The Commentary and the Advisory Committee Notes created in connection with the adoption of Rule 23(b)(1) of the Federal Rules of Civil Procedure ("F.R.C.P.") also support class certification under Court of Chancery Rule 23(b)(1). Here the money damages (if any) would be identical for each share, and the damages awarded to each class member would depend solely on the number of shares that each class member owns. Where, as here, the damages recoverable by to each member of the class would be determined on that basis, the Rule drafters intended Rule 23(b)(1) as the appropriate vehicle for class certification.
F.R.C.P. 23 is substantively similar to Ch. Ct. R. 23, Therefore, interpretations of the federal rule are persuasive authority in the interpretation of this Court's Rules. Nottingham Partners, 564 A.2d at 1094.
Turner, 768 A.2d at 32 (discussing Wright, Miller Kane §§ 1772-74, 1789 and Advisory Committee Notes for the Federal Rules of Civil Procedure for the United States District Courts, Rule 23, 1966 Amendment); Hynson v. Drummond Coal Co., Inc., 601 A.2d 570, 575 (Del. Ch. 1991).
The defendants argue that certification of the class would not further the intended purpose of Rule 23(b)(1)(A), because if the class were not certified there would be little risk of separate lawsuits that could result in inconsistent rulings and incompatible standards of conduct for the defendants. The short answer is that the defendants offer no evidence to support that ipse dixit assertion.

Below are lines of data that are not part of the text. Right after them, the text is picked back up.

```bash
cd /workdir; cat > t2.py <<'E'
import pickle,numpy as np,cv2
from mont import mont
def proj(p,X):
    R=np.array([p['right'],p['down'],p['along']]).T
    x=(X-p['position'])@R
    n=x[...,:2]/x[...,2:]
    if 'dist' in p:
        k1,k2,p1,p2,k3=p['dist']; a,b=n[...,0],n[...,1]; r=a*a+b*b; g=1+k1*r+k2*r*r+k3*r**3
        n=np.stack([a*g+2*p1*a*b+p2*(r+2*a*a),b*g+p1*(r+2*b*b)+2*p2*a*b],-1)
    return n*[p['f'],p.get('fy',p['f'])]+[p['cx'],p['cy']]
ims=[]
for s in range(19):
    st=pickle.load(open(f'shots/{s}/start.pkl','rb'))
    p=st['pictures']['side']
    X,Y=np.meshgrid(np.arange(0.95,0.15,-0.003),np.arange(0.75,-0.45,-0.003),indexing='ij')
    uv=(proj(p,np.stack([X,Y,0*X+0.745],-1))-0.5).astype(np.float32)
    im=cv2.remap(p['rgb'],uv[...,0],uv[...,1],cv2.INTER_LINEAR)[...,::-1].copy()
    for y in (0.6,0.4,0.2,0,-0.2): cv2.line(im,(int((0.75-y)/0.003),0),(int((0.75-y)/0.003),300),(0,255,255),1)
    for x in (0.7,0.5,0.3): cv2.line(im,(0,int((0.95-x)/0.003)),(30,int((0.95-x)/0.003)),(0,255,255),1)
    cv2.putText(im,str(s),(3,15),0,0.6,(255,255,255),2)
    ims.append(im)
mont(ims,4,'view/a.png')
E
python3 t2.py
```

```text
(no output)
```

Alternatively, the plaintiff argues that the Court should certify the class under Rule 23(b)(3). This Court has previously noted the debate over whether class certification should occur under Rules 23(b)(1)(A) or Rule 23(b)(3) in cases involving claims for monetary relief. Rule 23(b)(3) certification has been found appropriate where the class members are loosely bound by common questions of law or fact and considerations of convenience, but where the damages would likely be specific to each individual class member. This is not such a case. Here, any damages to which class members would be entitled would be based solely upon the number of shares that they own. For that reason, this action is more appropriately certified under Rule 23(b)(1)(A) than under Rule 23(b)(3).
Turner, 768 A.2d at 32-34.
Id. at 33; See also Wright, Miller Kane § 1784.
Certification is also appropriate under Rule 23(b)(1)(B). That subsection applies in cases where there is a risk that an individual adjudication "would as a practical matter be dispositive of the interests of the other members not parties to the adjudications or substantially impair or impede their ability to protect their interests." This is such a case, and the defendants make no persuasive showing to the contrary. Accordingly, the Court finds that the class (as redefined) should be certified under Rules 23(b)(1)(A) and 23(b)(1)(B).
Ch. Ct. R. 23(b)(1)(B).
IV. CONCLUSION
For these reasons, the motion to certify the class action is granted in conformity with this Opinion. Noerr will be appointed as the class representative, and her attorneys shall be designated as class counsel. Counsel shall confer and submit an agreed form of implementing order.